Lowry subbed out, returned for the second quarter — and played a part in the Raptors’ early 22-3 surge that blew open a 30-30 tie — but was ruled out at halftime.
"I kept playing through it and kept playing through it," he said. "We thought it was something in the nail bed because the nail bed turned black and blue. We got some X-rays, and sent the X-rays off to the doctors, and it’s a small fracture in the thumb."
He said he’ll see a specialist when the Raptors visit Los Angeles for a pair of games against the Lakers and former teammate Danny Green Sunday night and the Clippers and departed Raptors hero Kawhi Leonard.
Ibaka said his ankle was "a little swollen but not broken" after the game, but given the pain he was in when he injured contesting a shot by the Pelicans’ Brandon Ingram just before halftime, and the difficulty he had putting weight on it heading back to the locker room, it seems likely the Raptors’ most important reserve and only other centre on the roster will be out for the rest of the road trip at a minimum.
"It’s pretty bad," said Nurse. "I didn’t see what happened. But the report is it’s a pretty bad sprain."
Few teams can manage losing two of their most important players but after years of seemingly having enough depth to weather almost any storm the Raptors were thin already this season after pushing their chips in last year to acquire Leonard and Marc Gasol.
Lowry was already leading the league in minutes per game at 39 a night and Fred VanVleet, who was third at 37.4 before the game, is the only other point guard on the roster.
The only reason Siakam’s minutes aren’t in the same stratosphere is he’s been in foul trouble so often.
It’s been clear all season that Nurse doesn’t trust anyone outside of his top seven, but he’ll have no choice now.
Just in time for the Raptors’ trip into the lion’s den.
For Raptors general manager Bobby Webster, job one will be finding a competent point guard to support VanVleet, which could require cutting a player to create a roster spot. How to get quality minutes to replace Ibaka could be even harder, although it seems like Chris Boucher will finally get a chance to show whether he can play an NBA role or not. The Raptors have called up rookie Dewan Hernandez from the G-League as another body.
In the first half, Toronto showed how good they can be when firing on all cylinders. They put up a franchise-best 45 points in the second quarter while shooting 53.8 per cent from the floor, 8-of-12 from the three-point line and counting 11 assists on 17 field goals while holding the Pelicans to 32 per cent shooting.

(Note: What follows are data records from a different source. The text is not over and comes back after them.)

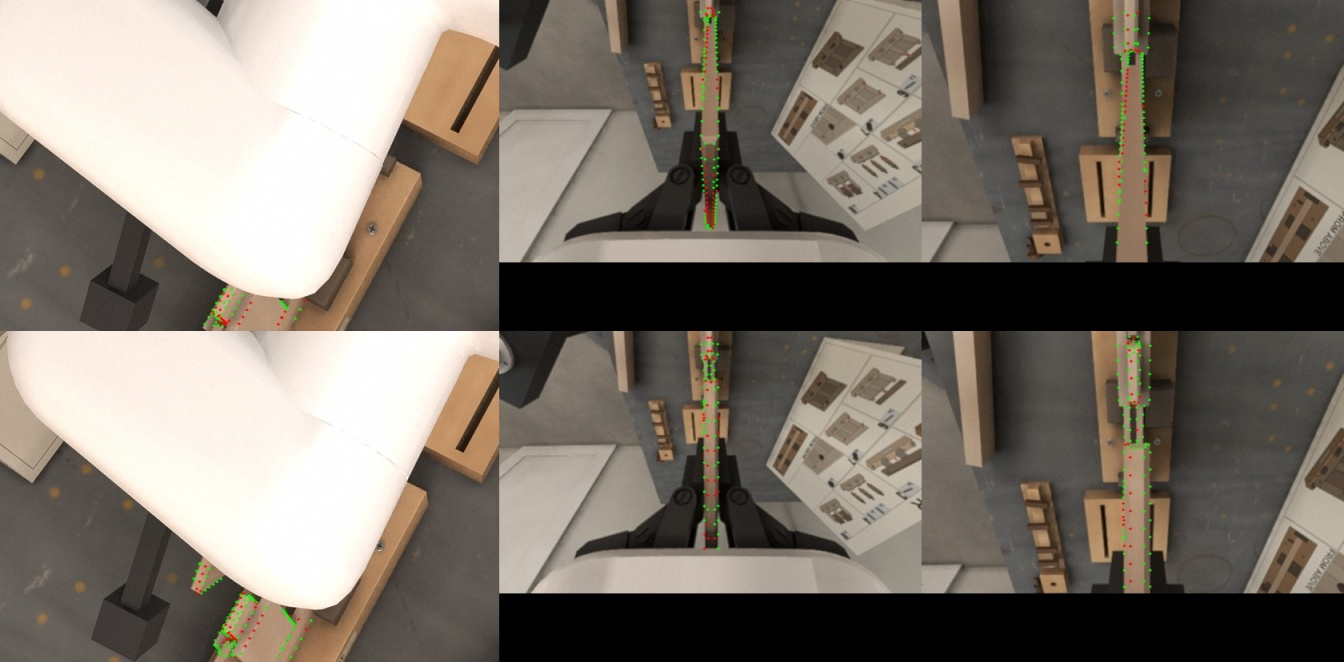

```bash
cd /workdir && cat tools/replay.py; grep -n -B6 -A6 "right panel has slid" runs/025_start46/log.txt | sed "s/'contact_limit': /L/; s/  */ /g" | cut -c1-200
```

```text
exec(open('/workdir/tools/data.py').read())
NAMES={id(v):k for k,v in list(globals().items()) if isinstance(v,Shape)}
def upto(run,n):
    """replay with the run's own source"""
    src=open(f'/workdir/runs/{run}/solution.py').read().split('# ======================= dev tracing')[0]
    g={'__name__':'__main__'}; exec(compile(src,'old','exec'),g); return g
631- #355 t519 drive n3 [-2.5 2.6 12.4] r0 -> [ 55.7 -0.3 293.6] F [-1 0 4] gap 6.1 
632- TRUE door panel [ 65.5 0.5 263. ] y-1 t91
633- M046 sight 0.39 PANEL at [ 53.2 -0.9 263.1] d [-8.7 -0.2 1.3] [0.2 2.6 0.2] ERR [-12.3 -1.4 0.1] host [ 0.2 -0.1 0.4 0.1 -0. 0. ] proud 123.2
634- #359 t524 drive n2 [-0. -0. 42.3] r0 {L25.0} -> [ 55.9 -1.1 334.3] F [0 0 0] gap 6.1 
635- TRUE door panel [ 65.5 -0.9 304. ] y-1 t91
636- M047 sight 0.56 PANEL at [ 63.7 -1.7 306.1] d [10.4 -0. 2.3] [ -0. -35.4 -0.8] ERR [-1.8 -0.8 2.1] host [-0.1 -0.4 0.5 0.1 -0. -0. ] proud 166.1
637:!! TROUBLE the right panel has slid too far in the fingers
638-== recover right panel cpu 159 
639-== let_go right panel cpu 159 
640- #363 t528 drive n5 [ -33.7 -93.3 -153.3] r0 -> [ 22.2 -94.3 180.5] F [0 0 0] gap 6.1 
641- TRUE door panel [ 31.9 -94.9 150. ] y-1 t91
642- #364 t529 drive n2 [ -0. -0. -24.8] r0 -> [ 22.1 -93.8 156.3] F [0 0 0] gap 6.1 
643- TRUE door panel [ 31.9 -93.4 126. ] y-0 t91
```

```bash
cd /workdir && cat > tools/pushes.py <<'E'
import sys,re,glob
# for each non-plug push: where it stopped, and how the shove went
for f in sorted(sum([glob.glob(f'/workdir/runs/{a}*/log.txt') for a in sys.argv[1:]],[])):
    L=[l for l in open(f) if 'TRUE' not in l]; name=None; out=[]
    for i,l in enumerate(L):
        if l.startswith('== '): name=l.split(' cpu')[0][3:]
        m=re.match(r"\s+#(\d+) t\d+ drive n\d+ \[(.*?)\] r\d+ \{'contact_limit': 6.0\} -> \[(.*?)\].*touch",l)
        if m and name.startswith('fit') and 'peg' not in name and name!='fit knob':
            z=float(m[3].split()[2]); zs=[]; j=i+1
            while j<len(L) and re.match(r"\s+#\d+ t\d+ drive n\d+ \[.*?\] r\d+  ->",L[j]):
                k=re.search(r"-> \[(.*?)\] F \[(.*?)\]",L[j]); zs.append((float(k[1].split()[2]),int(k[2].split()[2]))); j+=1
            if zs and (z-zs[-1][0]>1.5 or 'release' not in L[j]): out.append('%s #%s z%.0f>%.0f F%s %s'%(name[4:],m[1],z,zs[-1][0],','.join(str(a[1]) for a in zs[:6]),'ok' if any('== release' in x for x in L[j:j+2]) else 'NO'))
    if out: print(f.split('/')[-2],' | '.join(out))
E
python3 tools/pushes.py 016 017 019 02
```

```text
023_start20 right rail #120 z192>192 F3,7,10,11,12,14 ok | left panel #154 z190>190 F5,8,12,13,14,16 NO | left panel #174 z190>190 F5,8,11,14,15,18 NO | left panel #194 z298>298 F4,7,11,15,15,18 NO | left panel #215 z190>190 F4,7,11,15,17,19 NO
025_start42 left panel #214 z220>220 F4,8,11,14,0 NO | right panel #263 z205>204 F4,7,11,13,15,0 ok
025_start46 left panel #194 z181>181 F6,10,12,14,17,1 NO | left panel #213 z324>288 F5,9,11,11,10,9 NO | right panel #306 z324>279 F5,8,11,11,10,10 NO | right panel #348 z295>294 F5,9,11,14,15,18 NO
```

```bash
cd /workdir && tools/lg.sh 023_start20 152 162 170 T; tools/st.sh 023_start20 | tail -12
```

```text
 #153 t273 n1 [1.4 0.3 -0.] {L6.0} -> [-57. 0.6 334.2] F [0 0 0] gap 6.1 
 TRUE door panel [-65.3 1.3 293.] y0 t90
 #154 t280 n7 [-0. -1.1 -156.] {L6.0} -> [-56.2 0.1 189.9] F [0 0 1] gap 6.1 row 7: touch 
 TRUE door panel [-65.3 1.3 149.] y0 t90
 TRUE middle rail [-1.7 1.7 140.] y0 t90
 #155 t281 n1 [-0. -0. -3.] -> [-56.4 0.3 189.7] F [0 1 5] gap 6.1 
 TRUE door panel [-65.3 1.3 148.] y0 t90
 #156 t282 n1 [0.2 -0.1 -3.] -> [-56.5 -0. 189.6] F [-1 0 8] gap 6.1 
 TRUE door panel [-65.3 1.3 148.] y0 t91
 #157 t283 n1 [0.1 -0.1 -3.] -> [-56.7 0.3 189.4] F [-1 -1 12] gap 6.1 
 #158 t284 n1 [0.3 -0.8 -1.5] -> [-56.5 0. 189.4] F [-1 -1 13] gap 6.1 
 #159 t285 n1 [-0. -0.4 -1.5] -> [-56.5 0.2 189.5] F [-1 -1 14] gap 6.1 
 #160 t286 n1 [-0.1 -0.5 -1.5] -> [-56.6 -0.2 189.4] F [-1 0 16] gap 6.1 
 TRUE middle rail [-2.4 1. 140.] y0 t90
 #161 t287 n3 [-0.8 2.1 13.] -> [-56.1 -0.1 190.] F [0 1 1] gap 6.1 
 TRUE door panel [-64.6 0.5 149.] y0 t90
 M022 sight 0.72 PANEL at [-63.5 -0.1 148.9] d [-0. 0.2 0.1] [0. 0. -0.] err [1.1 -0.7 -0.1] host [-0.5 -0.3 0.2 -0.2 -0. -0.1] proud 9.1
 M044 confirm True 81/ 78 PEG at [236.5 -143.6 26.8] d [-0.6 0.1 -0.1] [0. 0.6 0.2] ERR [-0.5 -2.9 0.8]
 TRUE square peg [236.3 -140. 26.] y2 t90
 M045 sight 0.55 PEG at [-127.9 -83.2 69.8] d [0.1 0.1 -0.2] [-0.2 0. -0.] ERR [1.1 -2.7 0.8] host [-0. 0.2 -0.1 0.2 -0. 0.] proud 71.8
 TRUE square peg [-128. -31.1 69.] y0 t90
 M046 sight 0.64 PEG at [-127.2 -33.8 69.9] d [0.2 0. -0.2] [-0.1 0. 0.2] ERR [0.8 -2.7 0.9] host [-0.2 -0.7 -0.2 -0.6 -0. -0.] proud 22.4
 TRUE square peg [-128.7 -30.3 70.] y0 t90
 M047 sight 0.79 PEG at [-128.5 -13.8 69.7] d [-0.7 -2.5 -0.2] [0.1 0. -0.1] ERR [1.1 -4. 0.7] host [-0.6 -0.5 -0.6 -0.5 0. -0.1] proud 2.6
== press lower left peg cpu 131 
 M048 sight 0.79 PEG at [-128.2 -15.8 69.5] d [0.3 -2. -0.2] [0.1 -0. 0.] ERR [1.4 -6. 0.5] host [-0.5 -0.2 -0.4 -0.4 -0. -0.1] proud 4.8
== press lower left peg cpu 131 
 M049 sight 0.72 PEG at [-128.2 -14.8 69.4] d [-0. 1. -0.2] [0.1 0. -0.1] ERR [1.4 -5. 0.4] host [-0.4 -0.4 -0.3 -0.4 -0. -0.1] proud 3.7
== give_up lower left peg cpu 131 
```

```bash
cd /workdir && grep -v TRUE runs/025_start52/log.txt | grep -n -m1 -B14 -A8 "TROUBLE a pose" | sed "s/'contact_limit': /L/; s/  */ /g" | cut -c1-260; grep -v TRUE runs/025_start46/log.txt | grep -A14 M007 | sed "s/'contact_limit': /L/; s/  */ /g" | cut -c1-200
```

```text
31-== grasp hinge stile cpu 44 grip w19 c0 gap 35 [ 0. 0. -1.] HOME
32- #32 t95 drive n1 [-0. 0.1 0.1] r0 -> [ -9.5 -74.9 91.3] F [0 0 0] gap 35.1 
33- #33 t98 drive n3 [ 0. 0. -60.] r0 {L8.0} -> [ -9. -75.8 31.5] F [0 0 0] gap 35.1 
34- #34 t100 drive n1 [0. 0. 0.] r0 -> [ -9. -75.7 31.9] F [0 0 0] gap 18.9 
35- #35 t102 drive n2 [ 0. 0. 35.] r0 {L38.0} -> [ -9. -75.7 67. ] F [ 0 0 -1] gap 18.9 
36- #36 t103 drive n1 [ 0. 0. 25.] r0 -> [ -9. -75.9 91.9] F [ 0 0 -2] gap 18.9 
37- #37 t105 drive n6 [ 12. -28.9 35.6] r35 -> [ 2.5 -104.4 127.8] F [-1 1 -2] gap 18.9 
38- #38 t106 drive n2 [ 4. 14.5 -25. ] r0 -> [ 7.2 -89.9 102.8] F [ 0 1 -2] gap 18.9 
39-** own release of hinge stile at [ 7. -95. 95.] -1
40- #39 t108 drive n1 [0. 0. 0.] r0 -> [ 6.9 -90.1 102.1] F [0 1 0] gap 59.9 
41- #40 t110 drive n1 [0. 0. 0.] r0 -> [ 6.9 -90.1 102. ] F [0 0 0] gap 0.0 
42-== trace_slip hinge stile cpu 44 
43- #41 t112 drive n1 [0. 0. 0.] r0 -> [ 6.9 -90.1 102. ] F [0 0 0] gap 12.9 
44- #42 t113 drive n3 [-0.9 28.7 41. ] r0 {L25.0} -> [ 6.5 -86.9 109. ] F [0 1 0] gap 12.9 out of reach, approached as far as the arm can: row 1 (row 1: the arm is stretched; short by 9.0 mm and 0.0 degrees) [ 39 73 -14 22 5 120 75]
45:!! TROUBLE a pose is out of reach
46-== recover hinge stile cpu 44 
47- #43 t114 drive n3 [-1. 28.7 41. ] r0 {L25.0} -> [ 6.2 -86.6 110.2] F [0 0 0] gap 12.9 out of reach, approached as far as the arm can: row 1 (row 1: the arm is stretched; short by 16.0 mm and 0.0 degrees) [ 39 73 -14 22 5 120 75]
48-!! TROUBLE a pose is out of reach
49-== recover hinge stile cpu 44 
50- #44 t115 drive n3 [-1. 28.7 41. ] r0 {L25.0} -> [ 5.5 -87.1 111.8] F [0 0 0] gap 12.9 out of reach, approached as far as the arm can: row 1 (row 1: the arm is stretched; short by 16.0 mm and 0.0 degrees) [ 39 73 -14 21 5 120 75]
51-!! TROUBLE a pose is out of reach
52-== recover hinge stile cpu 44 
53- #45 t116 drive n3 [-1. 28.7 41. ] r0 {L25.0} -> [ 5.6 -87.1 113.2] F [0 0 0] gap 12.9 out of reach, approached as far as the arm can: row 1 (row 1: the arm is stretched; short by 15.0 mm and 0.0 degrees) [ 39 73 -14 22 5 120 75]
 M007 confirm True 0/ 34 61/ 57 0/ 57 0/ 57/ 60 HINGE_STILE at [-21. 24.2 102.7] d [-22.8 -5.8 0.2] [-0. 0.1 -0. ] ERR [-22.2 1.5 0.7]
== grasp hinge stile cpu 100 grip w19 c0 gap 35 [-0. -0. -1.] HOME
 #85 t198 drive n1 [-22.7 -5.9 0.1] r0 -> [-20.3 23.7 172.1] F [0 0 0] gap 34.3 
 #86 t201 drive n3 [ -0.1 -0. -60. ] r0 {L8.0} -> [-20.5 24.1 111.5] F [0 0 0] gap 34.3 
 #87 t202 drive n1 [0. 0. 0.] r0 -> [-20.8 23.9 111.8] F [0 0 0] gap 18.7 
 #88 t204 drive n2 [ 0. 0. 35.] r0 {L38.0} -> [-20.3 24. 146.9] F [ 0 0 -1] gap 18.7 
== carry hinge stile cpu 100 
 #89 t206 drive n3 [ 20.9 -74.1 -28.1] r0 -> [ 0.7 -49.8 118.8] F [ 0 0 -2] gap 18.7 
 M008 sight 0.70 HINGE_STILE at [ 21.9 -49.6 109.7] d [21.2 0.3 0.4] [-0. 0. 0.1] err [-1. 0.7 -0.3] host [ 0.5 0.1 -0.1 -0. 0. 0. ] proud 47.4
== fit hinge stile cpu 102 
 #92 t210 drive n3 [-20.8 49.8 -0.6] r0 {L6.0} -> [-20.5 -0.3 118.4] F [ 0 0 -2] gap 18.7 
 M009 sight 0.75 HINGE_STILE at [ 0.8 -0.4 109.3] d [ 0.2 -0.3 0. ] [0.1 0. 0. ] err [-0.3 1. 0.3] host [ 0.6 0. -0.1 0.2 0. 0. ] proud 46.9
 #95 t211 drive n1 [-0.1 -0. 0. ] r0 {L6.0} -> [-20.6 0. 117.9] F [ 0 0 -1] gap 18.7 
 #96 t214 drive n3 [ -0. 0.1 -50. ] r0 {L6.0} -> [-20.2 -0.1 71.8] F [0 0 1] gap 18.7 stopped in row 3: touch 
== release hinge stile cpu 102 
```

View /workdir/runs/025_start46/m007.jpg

"It was a really good performance by us, I thought," said Nurse. "And an unbelievably great performance in the first half."
No one was better all night long than Siakam, who scored at the rim, from the post, in the mid-range and from deep in a virtuoso performance.
"He’s got the green light to make any move he wants at this point. Serious, man," said Nurse. "We just want him to see how far he can go here: drive it, post it, shoot the three, take it in transition, play the pick-and-roll. We want him to get as many reps as he can."
Siakam’s load will only grow from here. He says he’s ready.
"Obviously [it] makes me work harder, work harder on my handles and work harder on different things I am going to need," said Siakam. "I like that. It makes me work on my game."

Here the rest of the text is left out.